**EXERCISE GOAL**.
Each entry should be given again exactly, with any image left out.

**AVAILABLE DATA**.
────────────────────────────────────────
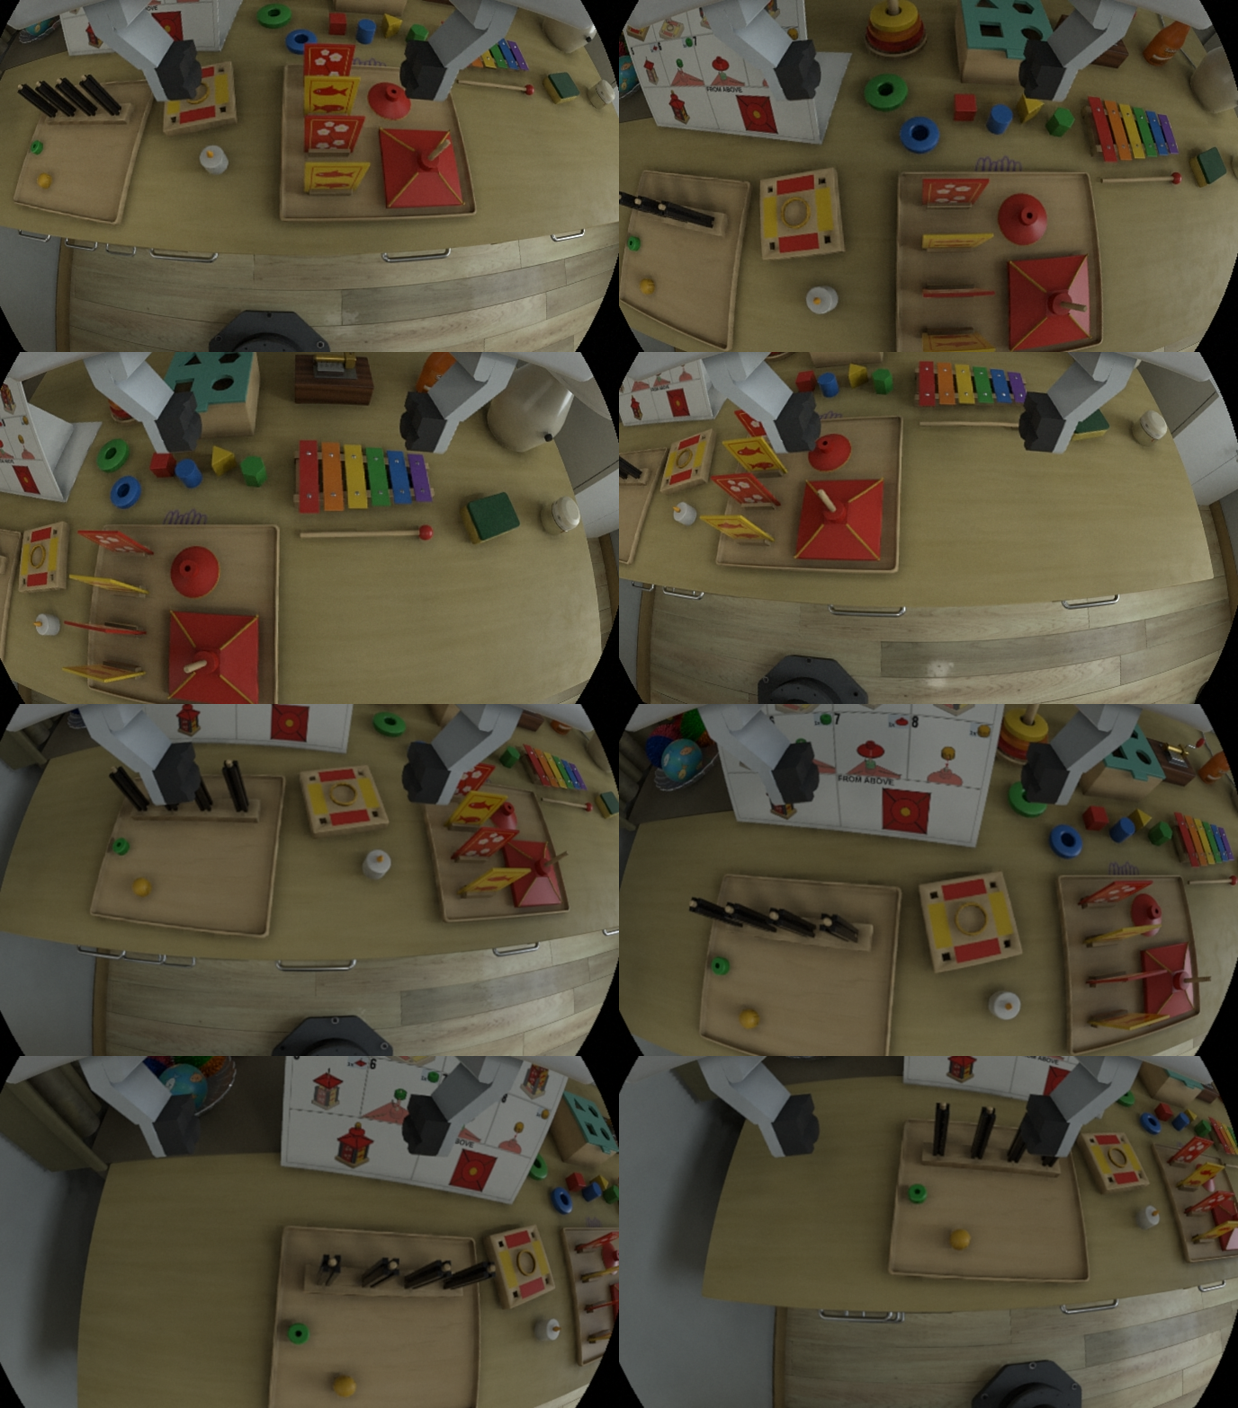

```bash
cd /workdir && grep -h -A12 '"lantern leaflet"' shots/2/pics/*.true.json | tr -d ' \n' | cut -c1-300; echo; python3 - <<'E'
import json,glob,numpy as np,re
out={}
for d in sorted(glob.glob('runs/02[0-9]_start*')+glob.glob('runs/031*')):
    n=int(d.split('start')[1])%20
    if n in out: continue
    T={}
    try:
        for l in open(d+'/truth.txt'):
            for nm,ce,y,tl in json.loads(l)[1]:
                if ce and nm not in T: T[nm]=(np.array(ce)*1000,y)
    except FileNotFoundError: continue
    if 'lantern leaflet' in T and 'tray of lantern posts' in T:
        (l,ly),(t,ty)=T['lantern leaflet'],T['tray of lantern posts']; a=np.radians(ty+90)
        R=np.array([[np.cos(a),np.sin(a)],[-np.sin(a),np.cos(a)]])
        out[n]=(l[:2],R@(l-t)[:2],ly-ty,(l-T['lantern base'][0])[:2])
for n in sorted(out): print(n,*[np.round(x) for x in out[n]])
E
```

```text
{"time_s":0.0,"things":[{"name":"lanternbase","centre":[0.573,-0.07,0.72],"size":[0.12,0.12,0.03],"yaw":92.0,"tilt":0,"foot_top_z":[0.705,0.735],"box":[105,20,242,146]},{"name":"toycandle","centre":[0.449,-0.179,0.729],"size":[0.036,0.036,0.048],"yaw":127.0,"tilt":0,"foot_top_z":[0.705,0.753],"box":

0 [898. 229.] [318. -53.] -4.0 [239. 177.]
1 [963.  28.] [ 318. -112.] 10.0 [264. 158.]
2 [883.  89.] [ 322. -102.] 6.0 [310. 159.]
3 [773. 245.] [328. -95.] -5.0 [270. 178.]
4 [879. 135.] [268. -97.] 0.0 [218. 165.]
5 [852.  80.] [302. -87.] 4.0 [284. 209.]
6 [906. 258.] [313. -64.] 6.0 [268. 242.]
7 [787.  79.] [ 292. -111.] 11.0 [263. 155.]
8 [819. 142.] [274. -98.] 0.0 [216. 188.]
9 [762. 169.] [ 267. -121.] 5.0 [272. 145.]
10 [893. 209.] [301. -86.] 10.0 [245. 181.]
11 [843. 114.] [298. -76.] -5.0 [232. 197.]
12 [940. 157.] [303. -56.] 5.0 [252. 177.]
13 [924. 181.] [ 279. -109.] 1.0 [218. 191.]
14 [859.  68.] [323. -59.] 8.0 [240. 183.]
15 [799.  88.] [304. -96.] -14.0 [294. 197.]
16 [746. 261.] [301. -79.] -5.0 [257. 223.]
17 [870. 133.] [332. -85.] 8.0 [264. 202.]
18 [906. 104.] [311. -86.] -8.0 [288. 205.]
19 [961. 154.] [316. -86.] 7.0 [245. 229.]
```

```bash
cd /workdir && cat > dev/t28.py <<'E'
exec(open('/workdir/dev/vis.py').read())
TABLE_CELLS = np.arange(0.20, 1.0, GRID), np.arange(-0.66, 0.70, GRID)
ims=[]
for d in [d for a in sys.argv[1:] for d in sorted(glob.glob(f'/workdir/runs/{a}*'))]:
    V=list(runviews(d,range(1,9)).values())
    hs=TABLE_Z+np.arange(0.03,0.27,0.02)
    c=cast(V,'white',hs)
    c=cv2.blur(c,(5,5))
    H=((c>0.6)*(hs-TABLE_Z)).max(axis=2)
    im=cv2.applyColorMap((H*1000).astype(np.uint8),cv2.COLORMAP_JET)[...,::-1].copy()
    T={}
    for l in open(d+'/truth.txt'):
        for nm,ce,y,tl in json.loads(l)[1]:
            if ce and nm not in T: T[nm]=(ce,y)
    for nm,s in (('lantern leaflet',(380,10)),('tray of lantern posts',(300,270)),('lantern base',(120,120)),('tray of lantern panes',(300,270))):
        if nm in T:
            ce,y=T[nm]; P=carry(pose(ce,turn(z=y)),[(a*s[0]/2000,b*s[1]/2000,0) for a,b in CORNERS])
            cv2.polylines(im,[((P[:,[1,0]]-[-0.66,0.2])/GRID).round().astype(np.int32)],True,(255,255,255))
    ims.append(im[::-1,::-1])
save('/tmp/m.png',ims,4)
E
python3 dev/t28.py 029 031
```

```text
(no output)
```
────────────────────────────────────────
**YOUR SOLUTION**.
```bash
cd /workdir && grep -h -A12 '"lantern leaflet"' shots/2/pics/*.true.json | tr -d ' \n' | cut -c1-300; echo; python3 - <<'E'
import json,glob,numpy as np,re
out={}
for d in sorted(glob.glob('runs/02[0-9]_start*')+glob.glob('runs/031*')):
    n=int(d.split('start')[1])%20
    if n in out: continue
    T={}
    try:
        for l in open(d+'/truth.txt'):
            for nm,ce,y,tl in json.loads(l)[1]:
                if ce and nm not in T: T[nm]=(np.array(ce)*1000,y)
    except FileNotFoundError: continue
    if 'lantern leaflet' in T and 'tray of lantern posts' in T:
        (l,ly),(t,ty)=T['lantern leaflet'],T['tray of lantern posts']; a=np.radians(ty+90)
        R=np.array([[np.cos(a),np.sin(a)],[-np.sin(a),np.cos(a)]])
        out[n]=(l[:2],R@(l-t)[:2],ly-ty,(l-T['lantern base'][0])[:2])
for n in sorted(out): print(n,*[np.round(x) for x in out[n]])
E
```

```text
{"time_s":0.0,"things":[{"name":"lanternbase","centre":[0.573,-0.07,0.72],"size":[0.12,0.12,0.03],"yaw":92.0,"tilt":0,"foot_top_z":[0.705,0.735],"box":[105,20,242,146]},{"name":"toycandle","centre":[0.449,-0.179,0.729],"size":[0.036,0.036,0.048],"yaw":127.0,"tilt":0,"foot_top_z":[0.705,0.753],"box":

0 [898. 229.] [318. -53.] -4.0 [239. 177.]
1 [963.  28.] [ 318. -112.] 10.0 [264. 158.]
2 [883.  89.] [ 322. -102.] 6.0 [310. 159.]
3 [773. 245.] [328. -95.] -5.0 [270. 178.]
4 [879. 135.] [268. -97.] 0.0 [218. 165.]
5 [852.  80.] [302. -87.] 4.0 [284. 209.]
6 [906. 258.] [313. -64.] 6.0 [268. 242.]
7 [787.  79.] [ 292. -111.] 11.0 [263. 155.]
8 [819. 142.] [274. -98.] 0.0 [216. 188.]
9 [762. 169.] [ 267. -121.] 5.0 [272. 145.]
10 [893. 209.] [301. -86.] 10.0 [245. 181.]
11 [843. 114.] [298. -76.] -5.0 [232. 197.]
12 [940. 157.] [303. -56.] 5.0 [252. 177.]
13 [924. 181.] [ 279. -109.] 1.0 [218. 191.]
14 [859.  68.] [323. -59.] 8.0 [240. 183.]
15 [799.  88.] [304. -96.] -14.0 [294. 197.]
16 [746. 261.] [301. -79.] -5.0 [257. 223.]
17 [870. 133.] [332. -85.] 8.0 [264. 202.]
18 [906. 104.] [311. -86.] -8.0 [288. 205.]
19 [961. 154.] [316. -86.] 7.0 [245. 229.]
```

```bash
cd /workdir && cat > dev/t28.py <<'E'
exec(open('/workdir/dev/vis.py').read())
TABLE_CELLS = np.arange(0.20, 1.0, GRID), np.arange(-0.66, 0.70, GRID)
ims=[]
for d in [d for a in sys.argv[1:] for d in sorted(glob.glob(f'/workdir/runs/{a}*'))]:
    V=list(runviews(d,range(1,9)).values())
    hs=TABLE_Z+np.arange(0.03,0.27,0.02)
    c=cast(V,'white',hs)
    c=cv2.blur(c,(5,5))
    H=((c>0.6)*(hs-TABLE_Z)).max(axis=2)
    im=cv2.applyColorMap((H*1000).astype(np.uint8),cv2.COLORMAP_JET)[...,::-1].copy()
    T={}
    for l in open(d+'/truth.txt'):
        for nm,ce,y,tl in json.loads(l)[1]:
            if ce and nm not in T: T[nm]=(ce,y)
    for nm,s in (('lantern leaflet',(380,10)),('tray of lantern posts',(300,270)),('lantern base',(120,120)),('tray of lantern panes',(300,270))):
        if nm in T:
            ce,y=T[nm]; P=carry(pose(ce,turn(z=y)),[(a*s[0]/2000,b*s[1]/2000,0) for a,b in CORNERS])
            cv2.polylines(im,[((P[:,[1,0]]-[-0.66,0.2])/GRID).round().astype(np.int32)],True,(255,255,255))
    ims.append(im[::-1,::-1])
save('/tmp/m.png',ims,4)
E
python3 dev/t28.py 029 031
```

```text
(no output)
```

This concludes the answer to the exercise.